Biomaterials and emerging anticancer therapeutics: engineering the microenvironment

Abstract

The microenvironment is increasingly recognized to have key roles in cancer, and biomaterials provide a means to engineer microenvironments both in vitro and in vivo to study and manipulate cancer. In vitro cancer models using 3D matrices recapitulate key elements of the tumour microenvironment and have revealed new aspects of cancer biology. Cancer vaccines based on some of the same biomaterials have, in parallel, allowed for the engineering of durable prophylactic and therapeutic anticancer activity in preclinical studies, and some of these vaccines have moved to clinical trials. The impact of biomaterials engineering on cancer treatment is expected to further increase in importance in the years to come.

Figure 1. Creating new microenvironments in vitro and in vivo using biomaterials

Biomaterials are being used to both create 3D in vitro cancer models that mimic the microenvironmental conditions found in tumors, and to create new microenvironments within the body to allow effective immune cell activation and anti-tumor function. Knowledge gained from studies with 3D in vitro models can inform design of therapeutic biomaterials, while clinical experience resulting from use of biomaterials in vivo can inform the design of new 3D models that more faithfully mimic in vivo biology.

Figure 2. Biomaterials to create 3D in vitro human tumor models

a) Engineered 3D in vitro tumor models recapitulate various microenvironmental cues of human tumors. b) 3D in vitro tumor models can be used to screen anticancer therapeutics as various microenvironmental conditions are modulated, to determine the impact of each condition on efficacy of the therapeutic approach.

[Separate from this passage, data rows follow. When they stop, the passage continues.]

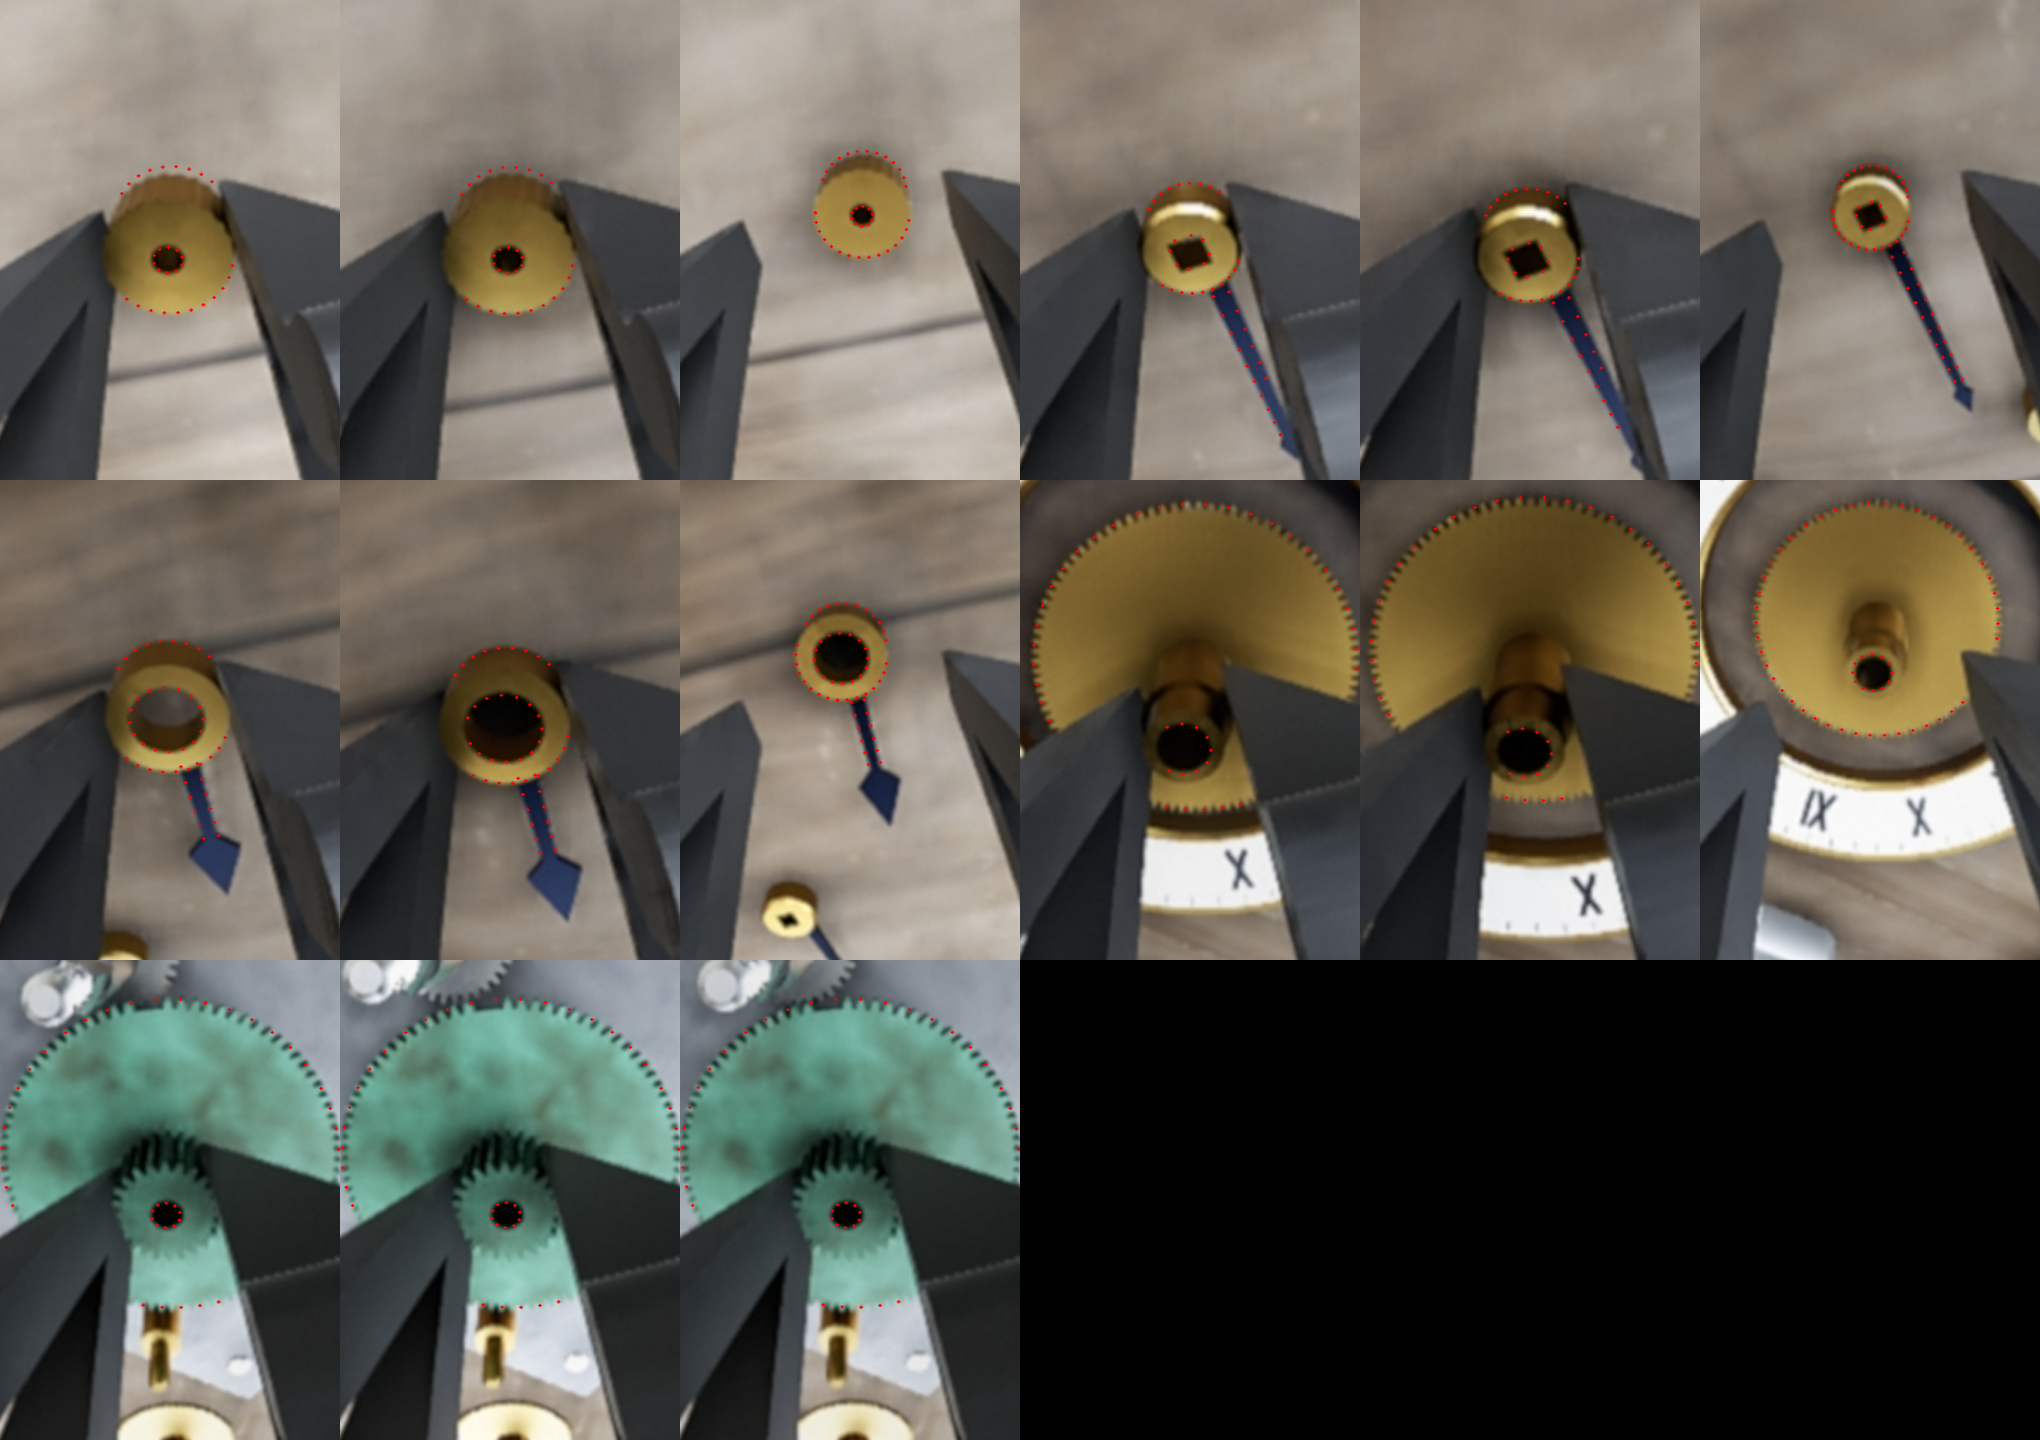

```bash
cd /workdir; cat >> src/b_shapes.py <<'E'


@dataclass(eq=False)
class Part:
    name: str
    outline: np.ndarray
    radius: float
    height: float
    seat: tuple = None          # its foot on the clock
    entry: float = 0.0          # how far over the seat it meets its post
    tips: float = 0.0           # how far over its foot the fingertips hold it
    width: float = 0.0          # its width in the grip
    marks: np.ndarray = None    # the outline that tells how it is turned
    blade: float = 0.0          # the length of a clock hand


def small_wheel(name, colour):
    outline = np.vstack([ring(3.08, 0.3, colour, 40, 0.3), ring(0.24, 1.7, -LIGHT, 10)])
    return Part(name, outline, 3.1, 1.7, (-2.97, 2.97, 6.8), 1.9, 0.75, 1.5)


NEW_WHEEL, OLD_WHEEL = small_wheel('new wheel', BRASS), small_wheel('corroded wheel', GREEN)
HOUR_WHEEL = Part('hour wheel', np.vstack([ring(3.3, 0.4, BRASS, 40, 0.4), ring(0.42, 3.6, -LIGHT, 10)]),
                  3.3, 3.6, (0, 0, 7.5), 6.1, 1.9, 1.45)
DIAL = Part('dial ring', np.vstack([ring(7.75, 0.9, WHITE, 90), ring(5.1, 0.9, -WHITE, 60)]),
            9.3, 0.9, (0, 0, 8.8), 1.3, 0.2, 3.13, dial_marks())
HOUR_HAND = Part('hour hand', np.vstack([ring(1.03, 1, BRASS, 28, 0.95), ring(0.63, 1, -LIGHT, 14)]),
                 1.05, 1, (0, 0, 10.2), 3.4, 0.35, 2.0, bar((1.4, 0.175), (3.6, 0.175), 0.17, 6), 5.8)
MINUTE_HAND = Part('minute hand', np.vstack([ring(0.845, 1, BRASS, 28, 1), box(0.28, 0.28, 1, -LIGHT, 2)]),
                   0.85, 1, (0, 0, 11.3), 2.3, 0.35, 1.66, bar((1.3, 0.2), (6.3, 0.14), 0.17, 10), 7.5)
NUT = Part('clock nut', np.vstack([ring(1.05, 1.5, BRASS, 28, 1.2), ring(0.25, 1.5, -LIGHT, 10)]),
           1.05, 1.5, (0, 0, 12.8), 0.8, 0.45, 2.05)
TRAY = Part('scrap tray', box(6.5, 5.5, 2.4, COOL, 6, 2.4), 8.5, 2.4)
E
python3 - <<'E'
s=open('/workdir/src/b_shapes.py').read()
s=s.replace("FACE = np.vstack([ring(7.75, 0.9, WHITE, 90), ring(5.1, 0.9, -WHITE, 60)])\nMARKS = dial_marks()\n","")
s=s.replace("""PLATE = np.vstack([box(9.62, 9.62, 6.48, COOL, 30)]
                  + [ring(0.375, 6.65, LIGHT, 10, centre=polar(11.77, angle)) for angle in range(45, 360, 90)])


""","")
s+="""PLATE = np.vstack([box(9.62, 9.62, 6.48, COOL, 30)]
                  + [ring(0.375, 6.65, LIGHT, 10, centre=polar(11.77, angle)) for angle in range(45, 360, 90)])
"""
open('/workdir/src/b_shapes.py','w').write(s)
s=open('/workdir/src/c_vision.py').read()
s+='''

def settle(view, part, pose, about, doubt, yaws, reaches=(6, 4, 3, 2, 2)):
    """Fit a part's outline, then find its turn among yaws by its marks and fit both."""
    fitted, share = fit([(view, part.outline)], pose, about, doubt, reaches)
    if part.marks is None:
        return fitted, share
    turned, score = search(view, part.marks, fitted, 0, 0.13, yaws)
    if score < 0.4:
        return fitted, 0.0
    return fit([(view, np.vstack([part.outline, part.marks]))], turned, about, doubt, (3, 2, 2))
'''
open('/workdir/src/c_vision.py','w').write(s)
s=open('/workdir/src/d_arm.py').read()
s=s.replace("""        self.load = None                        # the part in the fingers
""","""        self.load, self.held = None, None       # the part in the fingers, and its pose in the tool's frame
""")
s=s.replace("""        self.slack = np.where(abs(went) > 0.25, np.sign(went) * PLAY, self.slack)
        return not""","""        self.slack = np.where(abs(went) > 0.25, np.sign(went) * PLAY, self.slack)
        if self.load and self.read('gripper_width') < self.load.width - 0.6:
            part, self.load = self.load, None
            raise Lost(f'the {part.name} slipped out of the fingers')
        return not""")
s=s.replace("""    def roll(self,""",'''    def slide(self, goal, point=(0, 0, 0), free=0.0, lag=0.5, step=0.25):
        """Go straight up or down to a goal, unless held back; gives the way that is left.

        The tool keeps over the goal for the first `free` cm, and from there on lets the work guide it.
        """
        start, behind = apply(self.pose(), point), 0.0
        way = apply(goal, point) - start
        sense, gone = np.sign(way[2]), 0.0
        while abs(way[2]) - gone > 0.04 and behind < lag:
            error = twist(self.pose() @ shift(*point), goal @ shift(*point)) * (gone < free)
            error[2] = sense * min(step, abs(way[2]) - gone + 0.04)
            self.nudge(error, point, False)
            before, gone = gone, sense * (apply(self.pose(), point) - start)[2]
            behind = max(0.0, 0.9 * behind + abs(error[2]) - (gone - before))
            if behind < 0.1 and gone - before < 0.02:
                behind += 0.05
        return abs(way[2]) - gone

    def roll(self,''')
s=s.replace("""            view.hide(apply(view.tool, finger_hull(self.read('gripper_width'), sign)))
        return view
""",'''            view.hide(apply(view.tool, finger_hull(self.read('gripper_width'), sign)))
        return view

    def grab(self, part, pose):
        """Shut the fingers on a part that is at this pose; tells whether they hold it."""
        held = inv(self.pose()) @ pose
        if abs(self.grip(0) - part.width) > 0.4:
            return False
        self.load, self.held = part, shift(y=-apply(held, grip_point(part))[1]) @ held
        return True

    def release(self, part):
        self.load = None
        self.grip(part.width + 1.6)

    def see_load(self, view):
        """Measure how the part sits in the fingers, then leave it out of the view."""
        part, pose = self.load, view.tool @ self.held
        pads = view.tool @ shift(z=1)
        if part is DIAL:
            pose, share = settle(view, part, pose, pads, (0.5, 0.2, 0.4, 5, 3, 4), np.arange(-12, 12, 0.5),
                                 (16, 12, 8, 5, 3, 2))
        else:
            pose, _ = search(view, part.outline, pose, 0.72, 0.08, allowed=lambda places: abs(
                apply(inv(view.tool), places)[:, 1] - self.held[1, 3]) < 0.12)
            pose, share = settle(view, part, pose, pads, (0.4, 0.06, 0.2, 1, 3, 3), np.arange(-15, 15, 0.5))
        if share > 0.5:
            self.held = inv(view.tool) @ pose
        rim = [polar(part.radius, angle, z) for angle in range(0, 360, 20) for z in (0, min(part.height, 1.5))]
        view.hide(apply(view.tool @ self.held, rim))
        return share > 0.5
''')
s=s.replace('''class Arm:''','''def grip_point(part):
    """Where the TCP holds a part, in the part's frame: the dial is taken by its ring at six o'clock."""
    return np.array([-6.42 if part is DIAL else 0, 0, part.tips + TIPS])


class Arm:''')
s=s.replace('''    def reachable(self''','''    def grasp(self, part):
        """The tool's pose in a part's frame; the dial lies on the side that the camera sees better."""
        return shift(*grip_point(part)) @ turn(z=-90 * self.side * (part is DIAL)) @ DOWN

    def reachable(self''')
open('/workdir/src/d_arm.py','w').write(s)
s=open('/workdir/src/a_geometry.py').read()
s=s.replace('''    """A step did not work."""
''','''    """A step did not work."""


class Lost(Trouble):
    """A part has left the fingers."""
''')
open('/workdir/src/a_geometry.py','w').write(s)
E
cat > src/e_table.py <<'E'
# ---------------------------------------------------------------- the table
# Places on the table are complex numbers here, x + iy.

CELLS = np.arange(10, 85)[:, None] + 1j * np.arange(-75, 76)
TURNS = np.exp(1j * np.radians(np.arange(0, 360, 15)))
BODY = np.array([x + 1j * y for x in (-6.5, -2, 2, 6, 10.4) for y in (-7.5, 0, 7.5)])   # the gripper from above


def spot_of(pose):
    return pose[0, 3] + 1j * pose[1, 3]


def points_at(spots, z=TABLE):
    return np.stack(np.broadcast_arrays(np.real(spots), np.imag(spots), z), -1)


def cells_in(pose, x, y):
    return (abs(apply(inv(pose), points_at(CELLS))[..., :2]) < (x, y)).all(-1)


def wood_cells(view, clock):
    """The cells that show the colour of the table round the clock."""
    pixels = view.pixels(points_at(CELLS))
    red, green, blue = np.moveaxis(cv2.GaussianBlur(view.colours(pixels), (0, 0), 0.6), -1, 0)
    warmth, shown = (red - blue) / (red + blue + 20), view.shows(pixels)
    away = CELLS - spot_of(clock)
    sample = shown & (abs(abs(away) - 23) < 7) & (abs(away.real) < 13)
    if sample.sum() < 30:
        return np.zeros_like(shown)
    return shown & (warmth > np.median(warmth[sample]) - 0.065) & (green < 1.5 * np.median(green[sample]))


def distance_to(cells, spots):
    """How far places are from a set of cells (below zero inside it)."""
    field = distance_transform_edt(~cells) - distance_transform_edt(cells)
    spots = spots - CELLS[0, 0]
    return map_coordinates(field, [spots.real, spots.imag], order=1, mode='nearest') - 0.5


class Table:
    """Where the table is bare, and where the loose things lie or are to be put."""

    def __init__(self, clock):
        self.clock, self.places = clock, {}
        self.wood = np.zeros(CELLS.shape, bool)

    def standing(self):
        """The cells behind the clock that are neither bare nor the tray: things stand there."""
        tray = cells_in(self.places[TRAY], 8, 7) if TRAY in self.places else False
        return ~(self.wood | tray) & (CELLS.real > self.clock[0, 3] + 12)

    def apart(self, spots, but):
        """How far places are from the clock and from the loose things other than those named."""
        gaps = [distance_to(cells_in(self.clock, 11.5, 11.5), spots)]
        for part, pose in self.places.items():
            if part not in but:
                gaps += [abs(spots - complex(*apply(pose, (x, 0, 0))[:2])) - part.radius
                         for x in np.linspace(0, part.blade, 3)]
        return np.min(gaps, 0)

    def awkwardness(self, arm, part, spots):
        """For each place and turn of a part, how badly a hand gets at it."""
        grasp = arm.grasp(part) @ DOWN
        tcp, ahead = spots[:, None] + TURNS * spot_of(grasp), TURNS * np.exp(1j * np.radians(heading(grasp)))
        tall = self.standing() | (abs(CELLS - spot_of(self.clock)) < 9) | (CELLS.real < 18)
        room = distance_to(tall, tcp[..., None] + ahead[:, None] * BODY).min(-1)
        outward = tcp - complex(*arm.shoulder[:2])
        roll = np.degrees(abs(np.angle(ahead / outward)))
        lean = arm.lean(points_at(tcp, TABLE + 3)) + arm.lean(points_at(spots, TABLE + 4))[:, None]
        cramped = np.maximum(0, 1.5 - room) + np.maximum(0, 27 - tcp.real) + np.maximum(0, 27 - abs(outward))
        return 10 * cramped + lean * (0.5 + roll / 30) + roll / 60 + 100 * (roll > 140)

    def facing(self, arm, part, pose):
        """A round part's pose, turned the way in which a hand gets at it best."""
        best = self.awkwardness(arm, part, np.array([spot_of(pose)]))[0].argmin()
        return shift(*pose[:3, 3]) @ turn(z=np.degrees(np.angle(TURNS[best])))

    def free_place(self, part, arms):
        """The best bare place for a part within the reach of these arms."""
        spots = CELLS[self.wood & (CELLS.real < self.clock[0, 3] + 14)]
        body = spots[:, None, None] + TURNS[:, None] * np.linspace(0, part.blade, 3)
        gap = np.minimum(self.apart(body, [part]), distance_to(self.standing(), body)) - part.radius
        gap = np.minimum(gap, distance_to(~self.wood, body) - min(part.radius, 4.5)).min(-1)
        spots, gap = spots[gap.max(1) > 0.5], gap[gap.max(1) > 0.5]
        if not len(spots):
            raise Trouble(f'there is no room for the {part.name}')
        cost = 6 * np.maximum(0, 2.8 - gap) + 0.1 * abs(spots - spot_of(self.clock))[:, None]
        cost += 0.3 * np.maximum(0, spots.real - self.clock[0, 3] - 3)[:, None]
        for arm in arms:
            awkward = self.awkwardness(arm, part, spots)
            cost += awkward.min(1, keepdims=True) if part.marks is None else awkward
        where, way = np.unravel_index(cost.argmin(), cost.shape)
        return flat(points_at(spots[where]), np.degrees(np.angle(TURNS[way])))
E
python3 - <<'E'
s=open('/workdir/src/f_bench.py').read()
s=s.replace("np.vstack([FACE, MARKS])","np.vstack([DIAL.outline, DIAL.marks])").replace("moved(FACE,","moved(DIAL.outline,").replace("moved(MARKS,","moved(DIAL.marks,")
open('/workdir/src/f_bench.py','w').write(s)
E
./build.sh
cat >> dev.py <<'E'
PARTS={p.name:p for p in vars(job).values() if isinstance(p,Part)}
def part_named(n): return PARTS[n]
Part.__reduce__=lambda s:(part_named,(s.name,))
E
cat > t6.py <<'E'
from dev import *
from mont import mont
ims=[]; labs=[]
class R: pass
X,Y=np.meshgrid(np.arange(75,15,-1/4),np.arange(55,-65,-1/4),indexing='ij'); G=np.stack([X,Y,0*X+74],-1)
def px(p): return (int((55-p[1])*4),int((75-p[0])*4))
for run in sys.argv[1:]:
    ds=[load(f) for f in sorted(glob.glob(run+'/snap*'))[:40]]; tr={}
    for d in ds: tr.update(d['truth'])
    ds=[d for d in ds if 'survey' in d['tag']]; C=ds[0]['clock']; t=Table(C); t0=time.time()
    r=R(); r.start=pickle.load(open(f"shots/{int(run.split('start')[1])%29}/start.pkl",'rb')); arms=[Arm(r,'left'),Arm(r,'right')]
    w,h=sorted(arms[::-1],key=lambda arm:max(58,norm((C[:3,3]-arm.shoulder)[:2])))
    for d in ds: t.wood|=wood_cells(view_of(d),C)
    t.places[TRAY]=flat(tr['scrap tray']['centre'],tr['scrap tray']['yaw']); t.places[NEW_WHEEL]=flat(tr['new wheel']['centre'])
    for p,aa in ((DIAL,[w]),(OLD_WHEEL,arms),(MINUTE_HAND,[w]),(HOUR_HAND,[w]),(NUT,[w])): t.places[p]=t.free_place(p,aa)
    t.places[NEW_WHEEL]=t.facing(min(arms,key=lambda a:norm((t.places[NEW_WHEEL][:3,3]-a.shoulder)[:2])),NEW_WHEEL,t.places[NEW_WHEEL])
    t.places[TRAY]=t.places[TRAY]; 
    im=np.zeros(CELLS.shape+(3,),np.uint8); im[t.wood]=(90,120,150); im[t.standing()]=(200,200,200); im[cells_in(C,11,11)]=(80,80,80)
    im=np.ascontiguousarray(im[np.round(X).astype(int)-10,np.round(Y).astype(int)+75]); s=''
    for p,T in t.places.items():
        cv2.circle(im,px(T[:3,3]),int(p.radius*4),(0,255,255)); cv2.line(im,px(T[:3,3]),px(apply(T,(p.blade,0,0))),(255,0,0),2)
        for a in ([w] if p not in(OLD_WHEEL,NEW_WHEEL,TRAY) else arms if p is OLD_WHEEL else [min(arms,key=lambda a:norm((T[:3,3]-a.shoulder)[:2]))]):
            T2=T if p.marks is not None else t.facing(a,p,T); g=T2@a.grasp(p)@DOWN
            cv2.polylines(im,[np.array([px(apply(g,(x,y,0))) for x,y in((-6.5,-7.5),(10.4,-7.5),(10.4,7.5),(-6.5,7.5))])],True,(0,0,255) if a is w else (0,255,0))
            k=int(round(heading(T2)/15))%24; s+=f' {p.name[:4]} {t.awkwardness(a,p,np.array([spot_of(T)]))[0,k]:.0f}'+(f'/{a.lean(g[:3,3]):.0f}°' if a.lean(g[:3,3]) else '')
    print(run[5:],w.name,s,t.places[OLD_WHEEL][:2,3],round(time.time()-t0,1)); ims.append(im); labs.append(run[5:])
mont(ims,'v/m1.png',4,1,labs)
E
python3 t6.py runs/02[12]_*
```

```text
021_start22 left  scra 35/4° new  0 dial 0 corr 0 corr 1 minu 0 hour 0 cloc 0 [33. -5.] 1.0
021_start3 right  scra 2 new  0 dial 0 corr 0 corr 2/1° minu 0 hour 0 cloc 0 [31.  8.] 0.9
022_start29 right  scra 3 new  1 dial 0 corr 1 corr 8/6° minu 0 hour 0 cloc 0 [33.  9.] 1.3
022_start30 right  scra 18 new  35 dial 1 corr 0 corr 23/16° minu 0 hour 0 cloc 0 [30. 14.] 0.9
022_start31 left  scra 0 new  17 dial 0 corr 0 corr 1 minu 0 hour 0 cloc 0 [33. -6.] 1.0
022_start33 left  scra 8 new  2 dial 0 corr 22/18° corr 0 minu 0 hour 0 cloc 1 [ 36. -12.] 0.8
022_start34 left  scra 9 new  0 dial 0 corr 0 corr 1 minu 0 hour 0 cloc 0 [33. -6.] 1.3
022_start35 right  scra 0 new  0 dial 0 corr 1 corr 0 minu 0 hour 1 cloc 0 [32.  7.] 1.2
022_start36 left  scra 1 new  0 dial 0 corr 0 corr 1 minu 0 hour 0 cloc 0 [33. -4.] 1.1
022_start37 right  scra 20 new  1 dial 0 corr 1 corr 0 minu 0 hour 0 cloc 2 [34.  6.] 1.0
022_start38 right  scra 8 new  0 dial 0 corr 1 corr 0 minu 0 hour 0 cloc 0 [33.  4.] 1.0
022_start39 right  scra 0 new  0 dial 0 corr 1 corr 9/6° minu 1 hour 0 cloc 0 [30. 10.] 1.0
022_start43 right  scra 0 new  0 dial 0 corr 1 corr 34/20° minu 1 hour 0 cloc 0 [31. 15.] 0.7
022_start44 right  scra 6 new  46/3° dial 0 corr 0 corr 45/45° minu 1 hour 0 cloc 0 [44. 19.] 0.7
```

Figure 3. Biomaterials-based cancer immunotherapies

a) Biomaterial-based cancer vaccines. In one approach (left panel), a scaffold releases recruiting factors (e.g. GM-CSF) from the vaccine into surrounding tissue to direct host DCs to migrate into the device, where the DCs are exposed to tumor antigens and “danger signals” (e.g. CpG) that activate the DCs, and enable their homing to lymph nodes to elicit a cytotoxic T lymphocyte (CTL) anti-tumor response. Alternatively (right panel), nanoparticles are used to target DCs in lymph nodes, and deliver antigens and “danger signals” to again generate a CTL response. b) Biomaterial-based T cell manipulation. Either scaffolds (left panel), or nano- or micro-particles (right panel) are used to provide a stimulatory microenvironment to T cells for ACT in order to expand T cells and maintain their activity against tumors.